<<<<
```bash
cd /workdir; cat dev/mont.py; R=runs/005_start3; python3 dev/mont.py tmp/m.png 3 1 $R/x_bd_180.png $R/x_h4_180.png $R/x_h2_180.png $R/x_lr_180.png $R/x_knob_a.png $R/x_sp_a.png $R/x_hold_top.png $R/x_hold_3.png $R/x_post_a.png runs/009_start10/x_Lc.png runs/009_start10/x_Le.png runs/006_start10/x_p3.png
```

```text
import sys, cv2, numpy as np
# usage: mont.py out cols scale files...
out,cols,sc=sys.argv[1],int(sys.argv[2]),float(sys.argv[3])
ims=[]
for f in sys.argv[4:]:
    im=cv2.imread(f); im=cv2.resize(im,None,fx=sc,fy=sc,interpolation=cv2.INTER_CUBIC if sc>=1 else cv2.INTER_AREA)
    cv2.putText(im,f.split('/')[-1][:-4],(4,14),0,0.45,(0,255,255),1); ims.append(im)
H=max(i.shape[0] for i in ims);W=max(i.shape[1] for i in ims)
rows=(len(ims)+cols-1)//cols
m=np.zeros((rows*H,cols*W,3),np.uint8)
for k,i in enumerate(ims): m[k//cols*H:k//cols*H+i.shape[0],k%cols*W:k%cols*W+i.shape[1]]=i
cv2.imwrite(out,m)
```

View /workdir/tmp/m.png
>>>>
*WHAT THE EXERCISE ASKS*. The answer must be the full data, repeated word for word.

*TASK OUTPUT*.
```bash
cd /workdir; cat dev/mont.py; R=runs/005_start3; python3 dev/mont.py tmp/m.png 3 1 $R/x_bd_180.png $R/x_h4_180.png $R/x_h2_180.png $R/x_lr_180.png $R/x_knob_a.png $R/x_sp_a.png $R/x_hold_top.png $R/x_hold_3.png $R/x_post_a.png runs/009_start10/x_Lc.png runs/009_start10/x_Le.png runs/006_start10/x_p3.png
```

```text
import sys, cv2, numpy as np
# usage: mont.py out cols scale files...
out,cols,sc=sys.argv[1],int(sys.argv[2]),float(sys.argv[3])
ims=[]
for f in sys.argv[4:]:
    im=cv2.imread(f); im=cv2.resize(im,None,fx=sc,fy=sc,interpolation=cv2.INTER_CUBIC if sc>=1 else cv2.INTER_AREA)
    cv2.putText(im,f.split('/')[-1][:-4],(4,14),0,0.45,(0,255,255),1); ims.append(im)
H=max(i.shape[0] for i in ims);W=max(i.shape[1] for i in ims)
rows=(len(ims)+cols-1)//cols
m=np.zeros((rows*H,cols*W,3),np.uint8)
for k,i in enumerate(ims): m[k//cols*H:k//cols*H+i.shape[0],k%cols*W:k%cols*W+i.shape[1]]=i
cv2.imwrite(out,m)
```

View /workdir/tmp/m.png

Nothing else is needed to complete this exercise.